Media


MEP Condemns Killings of Minority Community Leaders in Pakistan

Baroness Nicholson MEP
12th September 2008

Baroness Nicholson MEP has expressed her “utter dismay and disgust” at the recent killing of two senior members of the Ahmadiyya Muslim Community of Pakistan and called for the Pakistani Government to take action to ensure that further attacks on the Ahmadiyya community are stopped.

Dr. Abdul Mannan Siddiqui, a physician and President of the local branch of the Ahmadiyya Community was killed at the Fazl-i-Umar Medical Centre in Mirpurkas, situated in the Sindh Province of Pakistan by three assassins on Monday the 8th of September, while Sate Mohammad Yusuf was murdered on the 9th September in Nawab Shah, he was the District Amir of the Ahmadiyya Community.

Baroness Nicholson MEP speaking about these killings said: “I want to share my utter dismay and disgust of the murders of Dr. Abdul Siddiqui and Sate Yusuf who were targeted simply because they are members of the Ahmadiyya community.  These killings are just another example of the extremely difficult situation that the Ahmadiyya are in.  They are a community who have faced discrimination and brutality for far too long.”

The Ahmadiyya Community in Pakistan were declared non-Muslim by state authorities in 1974, and in 1984, became criminally prohibited from declaring themselves Muslim and peacefully practicing their Islamic faith, including greeting people and praying in accordance with Islamic custom and practice.

Dr Siddiqi was a eminent member of the Ahmadiyya Community and also a renowned physician. He spent his life serving all members of the local community at the Fazl-e-Umar Hospital in Mirpurkhas, which he himself founded.  Dr.
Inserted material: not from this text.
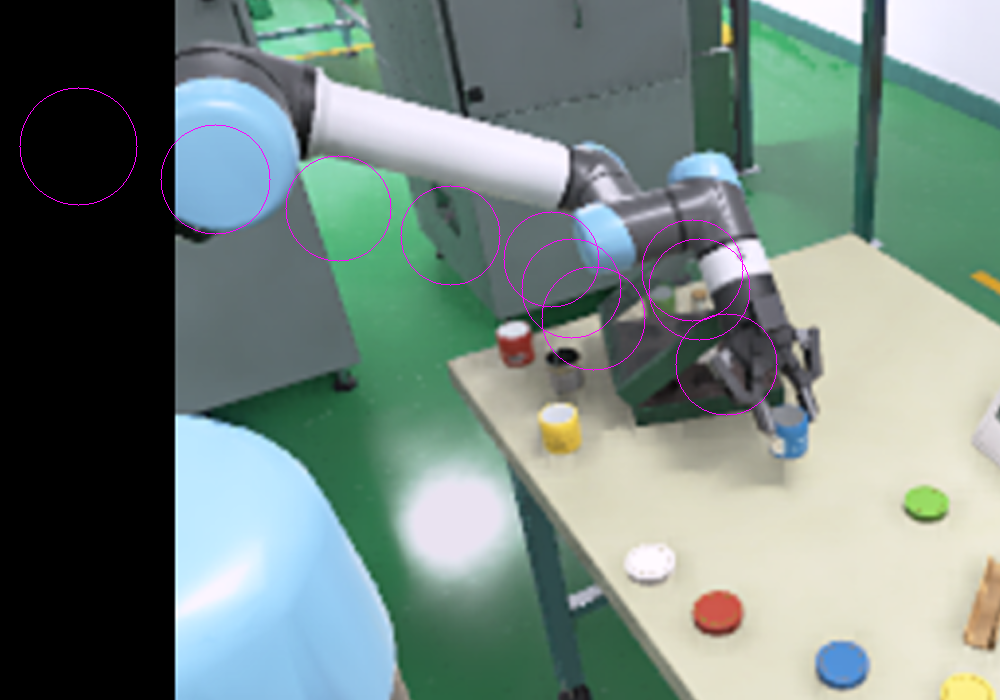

Abdul Siddiqui is the fifteenth Ahmadi doctors killed in the country by extremists since 1982.

Baroness Nicholson MEP continued: “The new President of Pakistan must ensure that everything is done to apprehend the perpetrators and hold them to account, and seize this opportunity address comprehensively the targeting of Ahmadiyya’s who like all Pakistanis share a right to religious freedom and tolerance.  The time has come for the discriminatory and outdated laws directed at the Ahmadiyya community are repealed.  They are an anathema that has contributed to the targeting of a minority community.”

Baroness Nicholson MEP has been a long standing supporter of the Ahmadiyya Community, and has called upon the Pakistani President to take steps to end the discrimination and persecution that this community faces, most recently in February of this year when she visited Pakistan as part of a European Parliament delegation.